HIV infected patients commonly suffer from diarrhea. In patients with AIDS, recurrence of infection is common, and may cause chronic diarrhea.10,11 A case of enteroinvasive E. coli bacteremia has been described in an AIDS patient who was having diarrhea, fever, and who was improving each time he received antibacterial therapy. However, he developed symptoms of septicemia prior to the diagnosis of bacteremia with EIEC.12 In HIV infection, there is dysregulation of cytokines, and this abnormal cytokine production contributes to the impairment of cell-mediated immunity. For instance, in HIV-1 infection, the production of T-helper type 1 cytokines, like interleukin (IL)-2, and antiviral interferon (IFN)-gamma, is decreased, whereas production of T helper type 2 cytokines, IL-4, IL-10, proinflammatory cytokines (IL-1, IL-6, IL-8) and tumor necrosis factor (TNF)-alpha, is increased. Cytokines such as TNF-alpha, TNF-beta, IL-1 and IL-6 are considered HIV inductive because they stimulate HIV-1 replication in T cells and monocyte-derived macrophages, IL-2, IL-7 and IL-15 upregulate HIV-1 in T cells, and macrophage-colony stimulating factor. HIV-suppressive cytokines include IFN-alpha, IFN-beta and IL-16, which inhibit HIV-1 replication in T cells and monocyte-derived macrophages and IL-10 and IL-13, which inhibit HIV-1 in monocyte-derived macrophages.13 Thus the important role of highly active antiretroviral therapy in regulating cytokine production and as such controlling the severity of diarrheal illness.

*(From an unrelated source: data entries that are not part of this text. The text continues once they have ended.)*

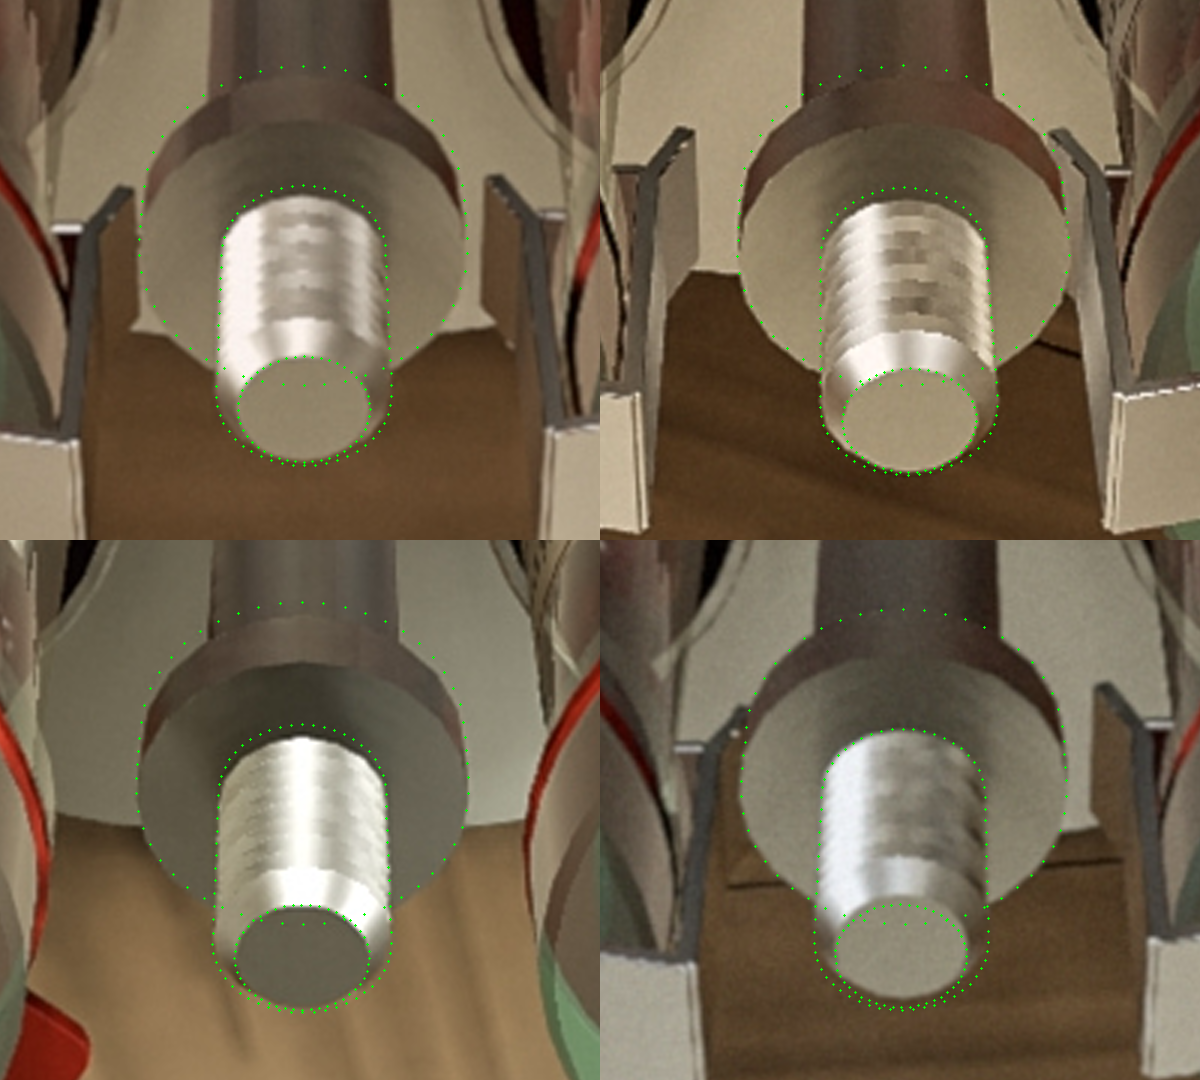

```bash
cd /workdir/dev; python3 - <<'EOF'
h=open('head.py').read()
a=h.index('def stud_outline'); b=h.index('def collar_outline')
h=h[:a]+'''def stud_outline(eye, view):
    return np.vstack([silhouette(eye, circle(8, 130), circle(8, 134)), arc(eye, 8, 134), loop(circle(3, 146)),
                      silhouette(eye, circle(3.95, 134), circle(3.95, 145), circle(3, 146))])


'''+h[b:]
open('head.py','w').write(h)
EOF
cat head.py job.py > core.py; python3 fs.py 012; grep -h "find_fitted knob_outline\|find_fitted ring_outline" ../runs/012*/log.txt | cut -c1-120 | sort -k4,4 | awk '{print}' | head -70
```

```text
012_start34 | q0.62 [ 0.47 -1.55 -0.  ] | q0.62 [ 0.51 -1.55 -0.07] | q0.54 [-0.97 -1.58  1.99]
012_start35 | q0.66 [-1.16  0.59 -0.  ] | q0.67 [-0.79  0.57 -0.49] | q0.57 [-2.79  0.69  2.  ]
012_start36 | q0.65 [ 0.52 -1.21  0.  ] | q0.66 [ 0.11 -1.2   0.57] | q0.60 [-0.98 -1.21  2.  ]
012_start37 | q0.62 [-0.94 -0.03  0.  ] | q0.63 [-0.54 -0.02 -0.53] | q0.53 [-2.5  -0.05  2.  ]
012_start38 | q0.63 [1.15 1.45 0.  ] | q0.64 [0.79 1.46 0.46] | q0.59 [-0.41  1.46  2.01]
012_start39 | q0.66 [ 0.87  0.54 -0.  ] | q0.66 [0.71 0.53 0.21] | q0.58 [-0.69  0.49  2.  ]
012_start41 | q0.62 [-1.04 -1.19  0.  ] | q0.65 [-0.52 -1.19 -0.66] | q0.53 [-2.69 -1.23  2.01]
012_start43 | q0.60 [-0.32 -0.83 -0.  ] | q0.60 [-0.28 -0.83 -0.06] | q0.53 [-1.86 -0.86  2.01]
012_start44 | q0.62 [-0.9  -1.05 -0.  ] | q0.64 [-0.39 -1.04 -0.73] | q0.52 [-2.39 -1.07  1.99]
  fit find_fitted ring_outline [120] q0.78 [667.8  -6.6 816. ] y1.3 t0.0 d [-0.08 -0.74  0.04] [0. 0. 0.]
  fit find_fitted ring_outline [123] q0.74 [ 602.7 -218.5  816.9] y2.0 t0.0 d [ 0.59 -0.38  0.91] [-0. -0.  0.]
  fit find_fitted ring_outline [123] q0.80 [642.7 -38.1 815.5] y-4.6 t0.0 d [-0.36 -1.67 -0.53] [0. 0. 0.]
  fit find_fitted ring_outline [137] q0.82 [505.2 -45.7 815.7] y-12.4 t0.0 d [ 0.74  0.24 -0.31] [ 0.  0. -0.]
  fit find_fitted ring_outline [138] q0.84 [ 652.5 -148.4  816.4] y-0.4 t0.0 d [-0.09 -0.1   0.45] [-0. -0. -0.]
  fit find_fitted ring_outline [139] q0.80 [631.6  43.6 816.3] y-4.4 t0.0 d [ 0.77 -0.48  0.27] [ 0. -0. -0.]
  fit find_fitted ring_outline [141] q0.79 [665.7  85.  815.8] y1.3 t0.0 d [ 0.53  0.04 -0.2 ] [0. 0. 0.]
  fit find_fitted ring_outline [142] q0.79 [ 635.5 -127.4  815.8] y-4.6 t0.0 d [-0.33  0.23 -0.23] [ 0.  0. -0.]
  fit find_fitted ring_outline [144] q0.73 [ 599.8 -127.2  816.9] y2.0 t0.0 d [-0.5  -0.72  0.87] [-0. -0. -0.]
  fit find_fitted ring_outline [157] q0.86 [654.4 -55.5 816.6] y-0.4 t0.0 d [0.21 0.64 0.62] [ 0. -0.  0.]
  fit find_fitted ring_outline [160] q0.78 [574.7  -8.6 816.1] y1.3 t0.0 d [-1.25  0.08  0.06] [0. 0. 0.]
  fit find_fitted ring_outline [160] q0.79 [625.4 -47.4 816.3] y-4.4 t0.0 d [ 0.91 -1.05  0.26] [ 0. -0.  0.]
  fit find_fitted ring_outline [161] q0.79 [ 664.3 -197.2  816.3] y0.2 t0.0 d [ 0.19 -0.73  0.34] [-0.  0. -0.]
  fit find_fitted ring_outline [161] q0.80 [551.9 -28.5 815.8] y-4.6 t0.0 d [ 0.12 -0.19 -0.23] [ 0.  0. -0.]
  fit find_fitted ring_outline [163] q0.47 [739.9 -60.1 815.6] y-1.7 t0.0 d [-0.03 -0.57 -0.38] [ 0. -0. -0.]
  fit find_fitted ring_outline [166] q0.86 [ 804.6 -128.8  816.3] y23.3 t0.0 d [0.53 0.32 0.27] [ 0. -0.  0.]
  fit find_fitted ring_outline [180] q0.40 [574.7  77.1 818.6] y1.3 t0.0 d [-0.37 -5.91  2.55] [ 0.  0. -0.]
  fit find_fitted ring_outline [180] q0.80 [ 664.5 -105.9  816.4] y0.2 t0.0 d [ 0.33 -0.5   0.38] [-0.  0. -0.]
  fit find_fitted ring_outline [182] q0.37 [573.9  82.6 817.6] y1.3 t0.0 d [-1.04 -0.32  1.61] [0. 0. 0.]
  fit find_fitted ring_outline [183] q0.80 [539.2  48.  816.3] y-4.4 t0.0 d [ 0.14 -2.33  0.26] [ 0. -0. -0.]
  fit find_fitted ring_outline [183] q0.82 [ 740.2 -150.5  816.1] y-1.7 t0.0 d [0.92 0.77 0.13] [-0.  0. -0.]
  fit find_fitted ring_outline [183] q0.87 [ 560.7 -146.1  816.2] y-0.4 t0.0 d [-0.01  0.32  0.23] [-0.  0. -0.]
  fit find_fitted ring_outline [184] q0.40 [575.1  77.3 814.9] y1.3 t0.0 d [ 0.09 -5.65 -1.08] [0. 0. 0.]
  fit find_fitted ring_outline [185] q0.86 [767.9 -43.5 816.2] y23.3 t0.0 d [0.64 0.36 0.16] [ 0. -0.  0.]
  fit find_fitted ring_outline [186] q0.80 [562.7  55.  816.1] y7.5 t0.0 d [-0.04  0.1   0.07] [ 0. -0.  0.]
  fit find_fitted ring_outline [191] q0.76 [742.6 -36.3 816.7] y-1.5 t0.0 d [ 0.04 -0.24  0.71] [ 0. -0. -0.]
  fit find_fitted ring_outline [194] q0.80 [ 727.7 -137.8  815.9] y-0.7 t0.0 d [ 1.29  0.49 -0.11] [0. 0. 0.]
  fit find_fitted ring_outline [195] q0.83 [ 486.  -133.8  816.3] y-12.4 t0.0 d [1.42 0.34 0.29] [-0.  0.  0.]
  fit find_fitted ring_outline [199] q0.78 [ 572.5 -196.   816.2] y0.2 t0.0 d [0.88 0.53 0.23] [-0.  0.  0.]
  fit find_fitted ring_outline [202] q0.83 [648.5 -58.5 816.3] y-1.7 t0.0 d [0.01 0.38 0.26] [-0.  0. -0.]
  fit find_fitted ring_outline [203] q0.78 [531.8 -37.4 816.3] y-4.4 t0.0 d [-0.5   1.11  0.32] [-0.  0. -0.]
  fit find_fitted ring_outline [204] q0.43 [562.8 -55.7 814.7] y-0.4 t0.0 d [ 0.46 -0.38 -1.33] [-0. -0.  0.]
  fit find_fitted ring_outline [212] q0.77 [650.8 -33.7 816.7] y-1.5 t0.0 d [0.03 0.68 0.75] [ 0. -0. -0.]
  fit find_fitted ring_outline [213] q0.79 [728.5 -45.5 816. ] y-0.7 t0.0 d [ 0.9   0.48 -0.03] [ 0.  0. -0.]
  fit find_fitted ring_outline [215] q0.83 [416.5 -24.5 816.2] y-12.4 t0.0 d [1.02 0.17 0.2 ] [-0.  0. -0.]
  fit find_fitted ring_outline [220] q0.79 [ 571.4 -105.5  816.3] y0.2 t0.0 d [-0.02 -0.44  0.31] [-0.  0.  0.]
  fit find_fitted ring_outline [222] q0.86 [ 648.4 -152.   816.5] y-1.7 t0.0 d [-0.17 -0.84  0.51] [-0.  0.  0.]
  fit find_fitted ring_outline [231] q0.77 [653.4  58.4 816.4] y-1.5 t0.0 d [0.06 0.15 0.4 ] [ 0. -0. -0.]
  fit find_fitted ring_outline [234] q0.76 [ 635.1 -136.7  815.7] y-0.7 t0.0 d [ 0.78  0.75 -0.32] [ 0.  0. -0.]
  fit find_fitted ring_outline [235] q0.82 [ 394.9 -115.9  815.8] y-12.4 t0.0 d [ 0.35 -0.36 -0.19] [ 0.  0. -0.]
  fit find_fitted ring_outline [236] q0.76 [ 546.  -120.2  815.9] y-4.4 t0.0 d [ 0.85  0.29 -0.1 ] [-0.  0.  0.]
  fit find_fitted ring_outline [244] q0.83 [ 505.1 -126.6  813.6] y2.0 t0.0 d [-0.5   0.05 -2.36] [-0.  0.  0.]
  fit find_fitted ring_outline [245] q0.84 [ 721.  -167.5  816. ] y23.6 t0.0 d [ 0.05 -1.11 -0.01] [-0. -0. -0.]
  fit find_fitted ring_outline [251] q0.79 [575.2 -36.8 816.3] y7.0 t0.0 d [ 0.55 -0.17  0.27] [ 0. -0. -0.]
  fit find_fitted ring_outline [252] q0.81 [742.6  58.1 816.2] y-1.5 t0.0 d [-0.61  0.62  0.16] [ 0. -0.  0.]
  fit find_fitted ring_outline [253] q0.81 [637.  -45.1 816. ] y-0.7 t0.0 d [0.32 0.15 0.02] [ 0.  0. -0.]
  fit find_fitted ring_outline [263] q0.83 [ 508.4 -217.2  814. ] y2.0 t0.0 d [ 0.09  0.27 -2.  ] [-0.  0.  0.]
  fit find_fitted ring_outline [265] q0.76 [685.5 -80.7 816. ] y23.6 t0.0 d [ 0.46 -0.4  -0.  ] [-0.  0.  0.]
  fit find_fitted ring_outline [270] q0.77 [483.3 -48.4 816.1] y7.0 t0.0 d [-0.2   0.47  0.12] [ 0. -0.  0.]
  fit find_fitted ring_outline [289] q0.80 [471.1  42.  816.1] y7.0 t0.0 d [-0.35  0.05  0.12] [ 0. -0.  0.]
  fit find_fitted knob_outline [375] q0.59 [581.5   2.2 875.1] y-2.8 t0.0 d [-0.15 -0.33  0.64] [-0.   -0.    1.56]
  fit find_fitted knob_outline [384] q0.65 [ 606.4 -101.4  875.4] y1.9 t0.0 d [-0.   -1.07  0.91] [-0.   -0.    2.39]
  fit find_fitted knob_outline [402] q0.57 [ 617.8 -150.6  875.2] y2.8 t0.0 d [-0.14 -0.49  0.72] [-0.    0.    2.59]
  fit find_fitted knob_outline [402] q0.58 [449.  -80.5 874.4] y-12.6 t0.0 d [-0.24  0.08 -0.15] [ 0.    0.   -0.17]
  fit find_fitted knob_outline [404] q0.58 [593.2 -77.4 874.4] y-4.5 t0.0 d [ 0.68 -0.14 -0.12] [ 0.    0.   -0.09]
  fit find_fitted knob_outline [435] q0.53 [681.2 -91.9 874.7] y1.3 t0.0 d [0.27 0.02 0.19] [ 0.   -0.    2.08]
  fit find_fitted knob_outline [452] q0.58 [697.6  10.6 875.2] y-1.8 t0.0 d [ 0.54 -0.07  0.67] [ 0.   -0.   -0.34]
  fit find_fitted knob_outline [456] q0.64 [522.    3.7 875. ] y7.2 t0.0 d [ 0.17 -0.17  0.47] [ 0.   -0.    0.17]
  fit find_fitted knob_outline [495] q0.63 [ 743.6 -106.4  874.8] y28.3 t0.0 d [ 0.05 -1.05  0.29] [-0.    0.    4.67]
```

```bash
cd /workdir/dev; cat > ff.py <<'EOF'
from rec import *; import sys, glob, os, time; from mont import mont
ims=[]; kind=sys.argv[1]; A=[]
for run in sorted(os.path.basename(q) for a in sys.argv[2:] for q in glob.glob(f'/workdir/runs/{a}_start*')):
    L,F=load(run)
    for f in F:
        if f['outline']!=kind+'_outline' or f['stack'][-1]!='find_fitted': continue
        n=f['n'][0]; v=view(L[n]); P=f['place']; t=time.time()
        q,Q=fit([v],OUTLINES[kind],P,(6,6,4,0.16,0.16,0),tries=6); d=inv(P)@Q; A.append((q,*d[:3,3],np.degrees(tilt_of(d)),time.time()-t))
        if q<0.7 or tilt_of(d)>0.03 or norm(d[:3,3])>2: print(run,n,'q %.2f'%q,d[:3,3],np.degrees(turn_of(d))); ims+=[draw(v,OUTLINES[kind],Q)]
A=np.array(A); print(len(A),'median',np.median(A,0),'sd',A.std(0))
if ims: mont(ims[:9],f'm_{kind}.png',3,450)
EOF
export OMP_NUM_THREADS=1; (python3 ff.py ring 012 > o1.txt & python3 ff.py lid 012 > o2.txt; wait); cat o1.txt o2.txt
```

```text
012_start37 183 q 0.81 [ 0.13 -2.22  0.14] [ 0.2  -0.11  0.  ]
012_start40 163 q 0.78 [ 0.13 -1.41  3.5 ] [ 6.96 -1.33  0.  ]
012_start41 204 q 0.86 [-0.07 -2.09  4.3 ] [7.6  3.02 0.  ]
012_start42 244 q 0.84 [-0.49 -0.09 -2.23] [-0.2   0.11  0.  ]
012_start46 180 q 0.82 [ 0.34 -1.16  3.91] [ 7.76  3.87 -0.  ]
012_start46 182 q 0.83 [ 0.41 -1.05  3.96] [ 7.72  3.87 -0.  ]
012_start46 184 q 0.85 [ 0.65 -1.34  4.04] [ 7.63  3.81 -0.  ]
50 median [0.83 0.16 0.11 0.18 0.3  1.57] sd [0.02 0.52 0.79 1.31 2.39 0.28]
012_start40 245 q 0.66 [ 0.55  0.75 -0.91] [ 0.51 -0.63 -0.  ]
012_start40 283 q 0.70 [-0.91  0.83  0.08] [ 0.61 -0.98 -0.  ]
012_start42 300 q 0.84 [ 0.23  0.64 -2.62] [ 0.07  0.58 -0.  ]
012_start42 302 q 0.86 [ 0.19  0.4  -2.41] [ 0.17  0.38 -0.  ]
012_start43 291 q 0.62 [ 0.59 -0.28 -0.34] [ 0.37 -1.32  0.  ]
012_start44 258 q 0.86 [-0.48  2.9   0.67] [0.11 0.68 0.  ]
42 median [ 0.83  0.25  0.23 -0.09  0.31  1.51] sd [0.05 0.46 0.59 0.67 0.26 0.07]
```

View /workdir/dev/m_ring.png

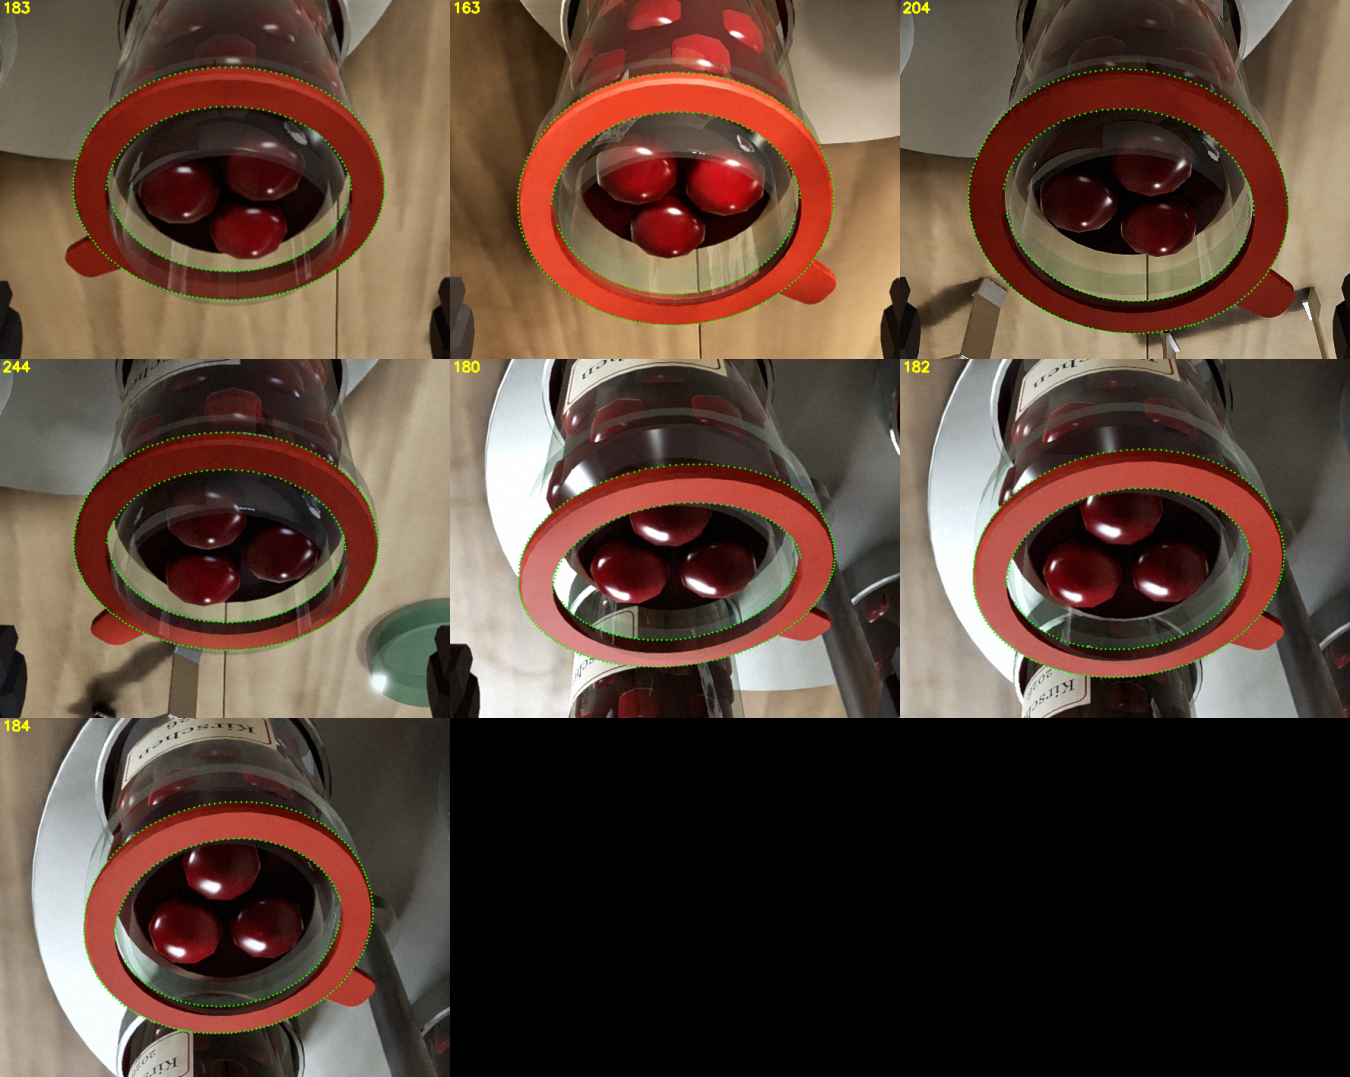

Treatment of Enteroinvasive E. coli is usually supportive care with fluid, electrolyte, and nutritional management. Antibiotics are only reserved for those who have severe illness that lasts greater than 7 days and who continues to have fever and bloody diarrhea. HIV patients, and namely those who are not on HAART, may qualify for antibiotic therapy because they may have more severe or persistent infection, viewing their immunocompromised status. Rifaximin, azithromycin, and ciprofloxacin are currently recommended by the Infectious Diseases Society of America (IDSA) and the International Society of Travel Medicine (ISTM) to treat E. coli diarrheal illness.13

This case highlights the complex correlations between HIV infection, non-adherence to antiretroviral therapy and opportunistic infection such as enteroinvasive Escherichia coli. Individuals with compromised immune system are at risk of severe infectious disease and non-compliance to medication exacerbates this risk. To effectively manage such cases, it is imperative to provide comprehensive patient education and support services to ensure continued adherence to antiretroviral therapy which is critical for restoring immune function along with suppressing HIV replication.

Conclusion

This report presents the case of enteroinvasive E. coli diarrheal illness in an immunocompromised patient with AIDS, who did not have the capacity to clear the pathogen on his own, viewing his noncompliance to HAART. It also emphasizes the difficulties encountered in managing enteroinvasive E.coli infection in HIV patients compounded by non-adherence to HIV medication. Effective management requires prompt intervention, suitable antimicrobial treatment and comprehensive approach that addresses the medical factors.

Acknowledgments

None.

Conflicts of interest

The authors declare that there are no conflicts of interest.